Nesta consideração, evidencia-se a importância de uma das dimensões das RS: a
da informação. Na medida em que houve o encontro entre o saber do senso comum e
o técnico-científico, através das explicações dadas pelo médico, houve um
assentamento no comportamento da usuária. Esta é uma das funcionalidades das
RS: levar o sujeito a melhor lidar com o que, para ele era desconhecido(4-6).
O distanciamento entre o senso comum e o conhecimento científico,
principalmente quando o indivíduo está inserido em um contexto assistencial,
hospitalar, desencadeia sentimentos como o desamparo, ansiedade, estresse e
medo com o que poderá lhe acontecer, acarretando diversas preocupações tanto
para o próprio sujeito como para seus familiares, mantendo assim, uma posição
submissa do cuidado por se sentirem em condições desiguais frente aos
profissionais (tidos como os detentores do conhecimento científico)(14). Para
que isso não ocorra, a comunicação efetiva entre profissionais e usuários deve
ocorrer, atendendo as expectativas de ambos os lados. Quando se há conhecimento
dessas variáveis, os profissionais estarão aptos para proporcionar à família e
ao usuário o acolhimento e o cuidado humanizado necessário(15-16).

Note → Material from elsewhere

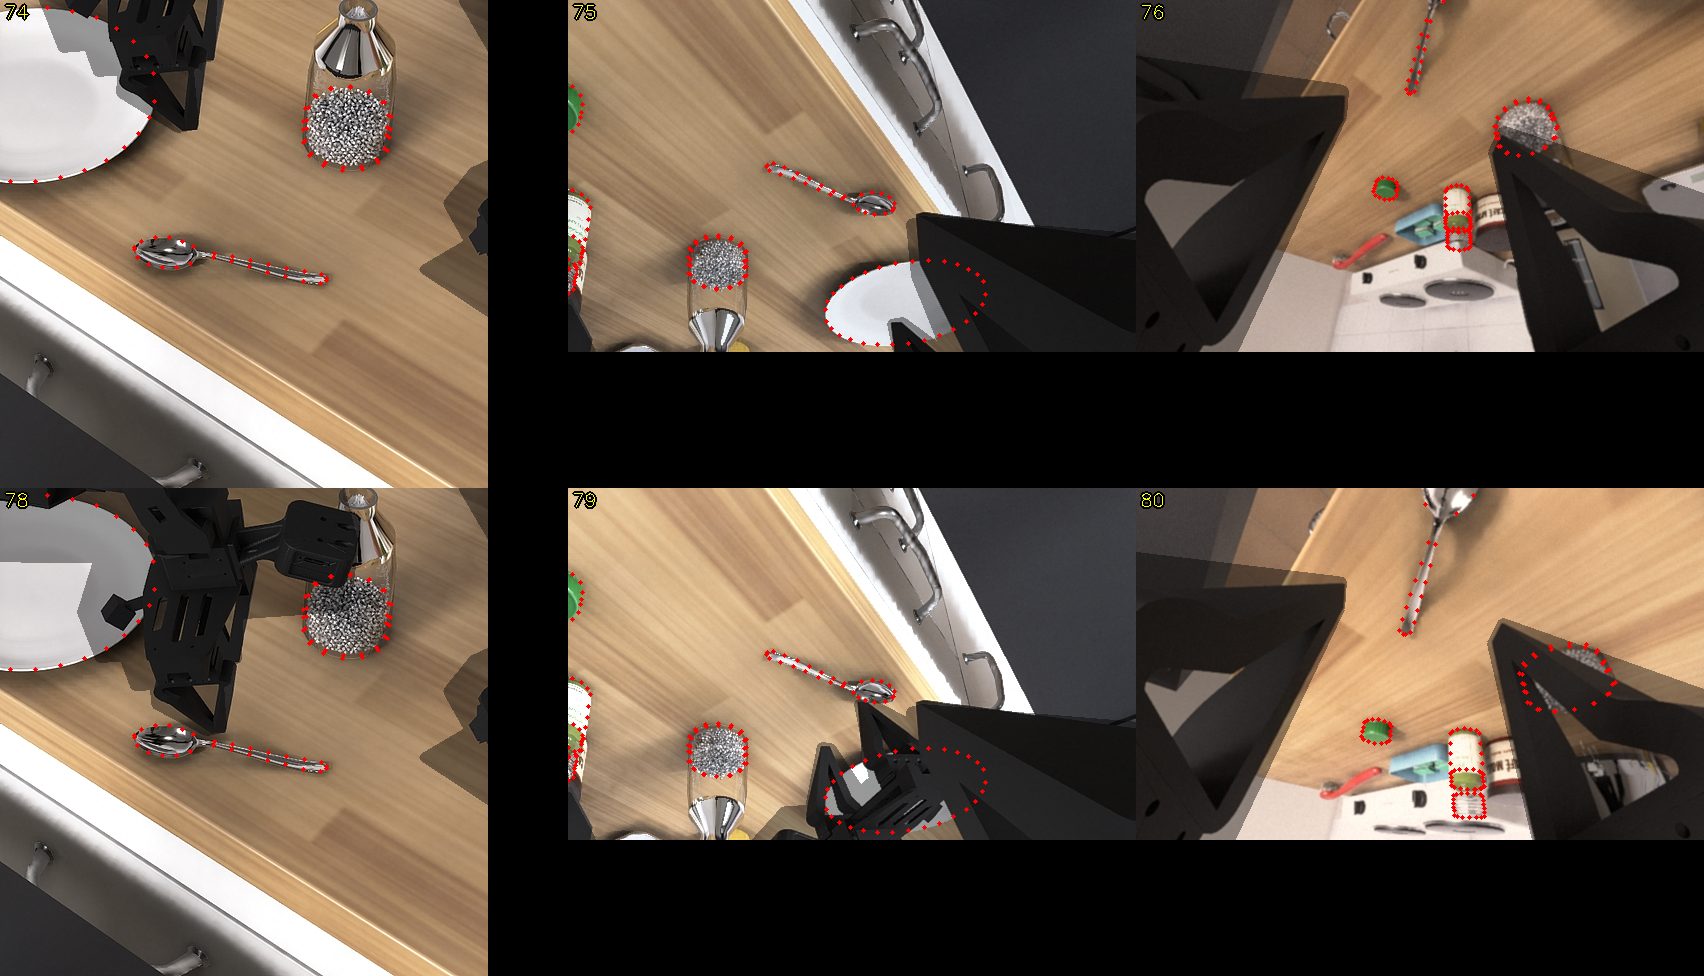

Na clinica médica eu vejo isso, eles têm muita carência de atenção.
Aquela coisa de querer conversar e muitas das vezes você não pode
fazer isso. Dá um pouco de frustação. O meu outro trabalho é em um
posto de saúde. Eu acho que lá a gente pode ouvir mais... conversar.
A escuta e o diálogo são coisas muito importantes (PF44- 08).
Assim como os usuários, os profissionais valorizam a comunicação, destacando um
dos pontos chaves no processo de cuidar em enfermagem: a escuta atentiva, que
vem ao encontro dos anseios e desejos do outro, criando vínculos solidários que
contribuem efetivamente para a humanização no cuidado(16).
No conteúdo produzido pelos profissionais, identifica-se que a ideia sobre a
humanização no cuidado está fortemente ligada às questões de empatia entre
profissionais e usuários. Esta por sua vez, é um instrumento valioso no
processo de humanização, visto que quando o indivíduo se coloca no lugar do
próximo, quando pensa no que sentiria, se estivesse em situação vivida por
outra pessoa, passa a agir de acordo com seus mais íntimos valores e ideais,
qualificando o cuidado prestado.
Não sei, pra mim, o que me ajuda é sempre relacionar que pode ser
minha mãe, pode ser meu pai ou pode ser qualquer pessoa que um dia
vai precisar, pode ser eu, pode ser amanhã. Como eu quero ser
cuidada? (PF35-05).
Porque eu trabalho com humanos assim como eu... E mesmo doentes eles
merecem atenção e amor (PM24-01).
Os registros que caracterizam os depoimentos de profissionais de enfermagem vão
ao encontro das concepções dos usuários que caracterizam as emoções, a
afetividade como expressões humanizadoras da relação profissional-usuários.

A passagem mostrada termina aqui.